WEST LAFAYETTE | They may not be the most interesting men in the world, but Purdue quarterbacks are cut from a different cloth when you're talking pro football.
Len Dawson, Bob Griese and Drew Brees all won Super Bowls. Brees was MVP of the last one, that wildly entertaining shootout with Peyton Manning's Indianapolis Colts.
Purdue's Big 3 were special guests at Tuesday night's "Celebrating Our Legends VI" event co-hosted by the National Football Foundation's Joe Tiller Chapter of Northwest Indiana.
As Dawson, Griese and Brees entered the Purdue Memorial Union, a hush fell over the ballroom and its record crowd of more than 800. These men are legends, past and present, who still bleed the Black and Gold.
At any moment, you expected them to take the snap and fill the air with tight spirals that made your hands sting.
"I think of how cerebral they were. They were all students of the game," marveled college Hall of Famer Mark Herrmann, another great former Purdue quarterback. "But the common thread is that they're winners.
"All had different abilities. But all had that common burning desire to lead their football teams. And when you get to that ultimate game and pull it off, you're sitting on top of the world."
Herrmann said there's a high level of play, of excellence, that's demanded of any Purdue quarterback. The moment you step behind center, you feel it tugging at your jersey.
Those who can't handle the pressure -- and there have been failures here -- pack up what's left of their pride and leave town.
"When legends play the game before you, it can be a great motivator or a detractor," Herrmann said. "There are a number of schools around that have had a great legacy of quarterbacks. But as the years go on, the list grows here.
"There is pressure to succeed and do well. The fans here have a high level of expectation and anticipation. Another one of the common threads is the great ones accept that and want to be the guy out there."
Ironic that when Brees accepted the Super Bowl MVP trophy last Feb. 7 in south Florida, he did so from Dawson, MVP of the 1970 Super Bowl while with Kansas City.
"I keep bragging about it all the time when other universities start talkin' about certain things," Dawson said. "I say: 'Wait a minute. The cradle of quarterbacks is in West Lafayette, Ind.'
"Bob was in two of them (with Miami) and won both (1976, '77). I was in two of them and won one. And then last February, the Saints and Drew Brees did the unbelievable because nobody gave them a chance."
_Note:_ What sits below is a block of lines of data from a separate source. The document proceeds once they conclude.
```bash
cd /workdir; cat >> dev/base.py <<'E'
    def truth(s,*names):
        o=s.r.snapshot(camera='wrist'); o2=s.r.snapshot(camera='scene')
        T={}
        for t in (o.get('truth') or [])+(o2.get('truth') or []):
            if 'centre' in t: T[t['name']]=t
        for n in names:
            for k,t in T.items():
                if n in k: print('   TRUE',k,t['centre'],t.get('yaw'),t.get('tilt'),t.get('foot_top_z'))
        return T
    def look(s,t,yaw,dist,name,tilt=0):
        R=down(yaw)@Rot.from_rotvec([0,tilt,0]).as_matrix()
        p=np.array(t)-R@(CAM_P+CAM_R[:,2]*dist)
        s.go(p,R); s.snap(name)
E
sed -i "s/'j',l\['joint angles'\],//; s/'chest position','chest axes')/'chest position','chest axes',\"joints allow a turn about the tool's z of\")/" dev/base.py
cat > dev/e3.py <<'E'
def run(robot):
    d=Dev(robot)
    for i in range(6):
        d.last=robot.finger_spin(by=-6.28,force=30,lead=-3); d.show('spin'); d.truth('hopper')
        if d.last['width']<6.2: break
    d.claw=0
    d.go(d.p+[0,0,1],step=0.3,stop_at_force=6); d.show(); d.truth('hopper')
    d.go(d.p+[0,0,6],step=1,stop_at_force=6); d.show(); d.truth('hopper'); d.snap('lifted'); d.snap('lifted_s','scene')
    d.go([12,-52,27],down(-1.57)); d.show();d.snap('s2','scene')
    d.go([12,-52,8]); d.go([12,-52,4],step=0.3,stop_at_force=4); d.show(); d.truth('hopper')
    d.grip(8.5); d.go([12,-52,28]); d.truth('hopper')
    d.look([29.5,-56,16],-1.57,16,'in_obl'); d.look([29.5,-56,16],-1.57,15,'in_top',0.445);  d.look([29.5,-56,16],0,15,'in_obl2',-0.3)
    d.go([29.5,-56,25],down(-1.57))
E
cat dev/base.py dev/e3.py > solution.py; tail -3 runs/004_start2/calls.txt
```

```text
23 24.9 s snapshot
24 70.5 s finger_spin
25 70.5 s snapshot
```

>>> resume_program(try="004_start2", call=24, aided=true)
Griese and Dawson found homes in the broadcast booth after hanging up the cleats, but still give fans a close and personal look at the game, whether pro or college.
They continue to work because that's what they did, even after each NFL season when bills had to be paid with average salaries.
"This is something special inside that 'cradle' that we're very proud of," Griese said. "The interesting thing about Purdue is that head coaches have changed, offensive coordinators have changed and they still put out quarterbacks.
"That speaks to the legacy of Purdue."
Brees did not speak to media or sign autographs on Tuesday, having held a news conference in town earlier this week. His agent has tightened the leash in public.
But does that really matter?
Brees returns to Purdue at least once a year to do charity and promotional work and joined wife Brittany in donating $2 million to Purdue athletics in 2007 for the student-athletic academic center that bears his name.
An autographed football just doesn't stack up.